It all starts here. If you want a great looking gingerbread house that will stay together for the season and be sturdy enough to hold all of that candy, you have to have the perfect recipe.
You have two main choices – do you want to use molds to make the gingerbread house pieces or make them rolling out the dough and then cutting the pieces. It is really your preference. There is a lot of detail in the molds but then you are going to be covering all or a lot of that detail with candy. Of course with the detailed molds, you always have the option of covering the window, door or roof with candy or let the roof shingles show through.
So What Kind Of Molds Should You Use?
If you are going to use molds, I’ve found that cast iron with a non stick coating work the best. My first molds did not have a non stick coating and of course that was lots of recipes ago too so between the two approximately half of the pieces were either breaking when I tried to get them out of the mold or the dough was too crispy and the pieces broke very easily. Once I
discovered the non stick coated molds and had a great recipe, getting the pieces out of the mold was a breeze and I didn’t break any of them. Of course a little squirt of a spray olive oil to the mold won’t hurt either.
There are lots of cookie cutter options out there that you can use for rolled out dough. With this option you get a nice smooth looking finish to your gingerbread house. There is no detail on the walls or the roof. You make all of the detail with your decorating with frosting and candy. It is completely a matter of preference.
And Now For The Best Gingerbread House Recipe That I’ve Found
Believe me, I’ve tried a lot of recipes! The first required cooking some of the ingredients together, letting them cool and then mixing them with the dry ingredients. If you are making a lot of houses like I always do, this is such a long process – waiting for part of your recipe to cool before putting your dough together. I prefer to make all of my dough in one day and get it in the refrigerator and then bake a couple of houses each day. That way you can assemble and deliver the houses and you don’t get too many pieces filling your house at any one time. My sisters and nieces and I make a party of making all of the dough on a Saturday in early November. We put the dough together by assembly line – someone puts the first half of the ingredients in a bowl and passes it on to the next person who adds the rest of the ingredients. Then the bowl is passed to one of the people getting in there and mixing the dough by hand and finally the finished dough is wrapped and put in the refrigerator. It works great and it is really fun. We can make dough for 25 to 30 houses in less than a couple of hours and then we just have lunch and hang out.
Ok, ok, as promised.. Here is the best tasting, most durable, prettiest (yes prettiest – it has that nice rich, deep, warm brown color) recipe that I’ve found.
Here is what you’ll need for each house:
- 1/2 cup shortening (use the sticks, one half of a stick to one house)
- 1/2 cup granulated sugar
- 1/2 cup dark molasses
- 4 tablespoons cold water (start with 2 and work up to 4 (you can always add more but you can’t take it out!)
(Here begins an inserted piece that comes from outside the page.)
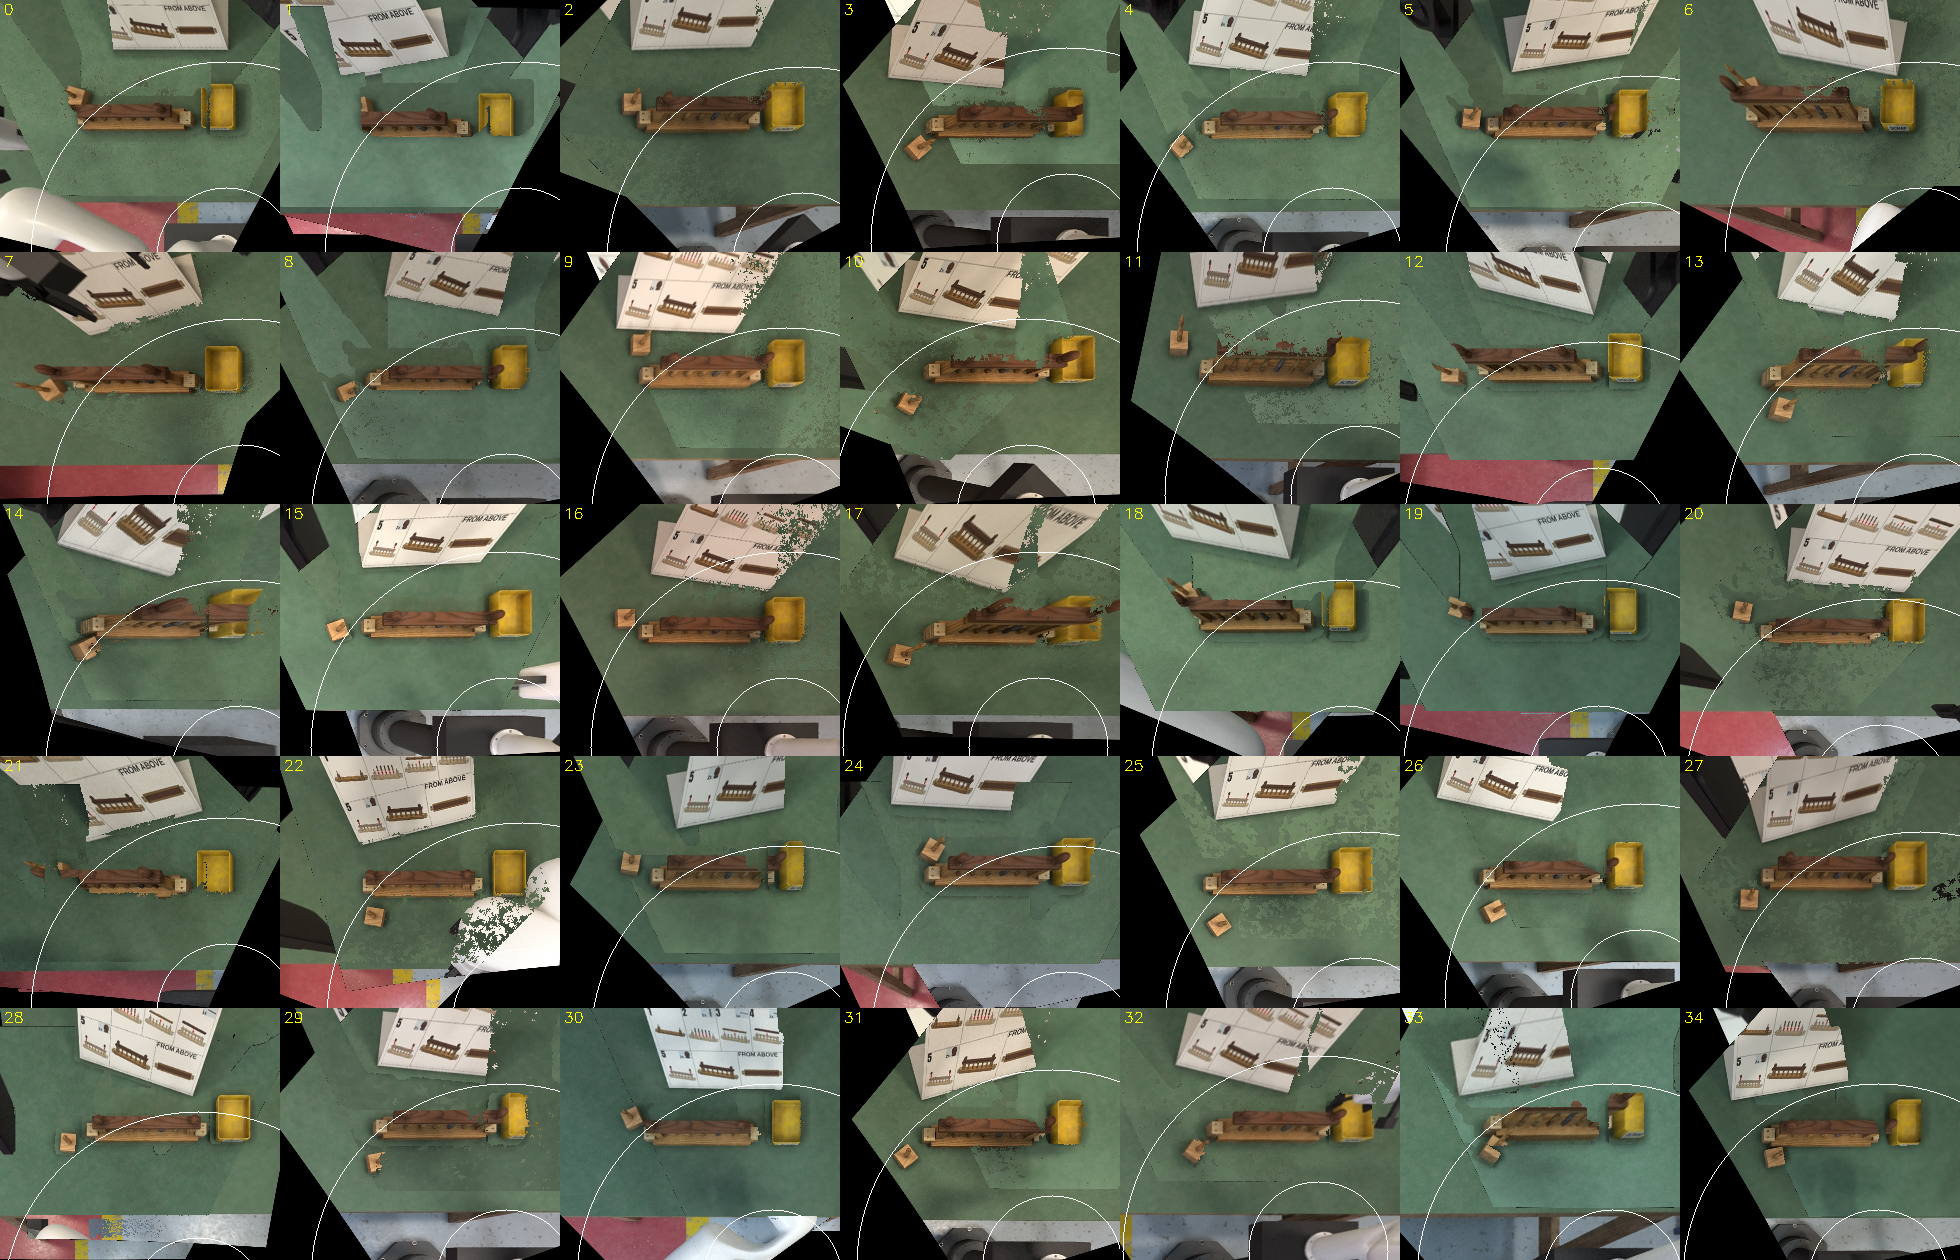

- 3 cups all purpose flour
- 1 teaspoon ground ginger
- 1 teaspoon ground cinnamon
- 1/2 teaspoon salt
The original recipe calls for creaming together the shortening, sugar, molassas and water, sifting the flower, spices and salt and then adding the dry ingredients to the shortening mixture but honestly, I add everything at once and then mix everything real well by hand. The dough should be stiff and slightly sticky. If it is so sticky that it is sticking to your hands, grab a little flour until it doesn’t stick to your hands. Chill at least an hour.
Grease or spray the mold with olive oil. Press the dough into the mold or roll out and cut the pieces as instructed. Bake in a pre-heated 350 degree oven for 20 minutes. Remove from the oven and place the mold or pan on a cooling rack for 10 minutes then carefully remove each piece of gingerbread and place on another cooling rack, flat side down.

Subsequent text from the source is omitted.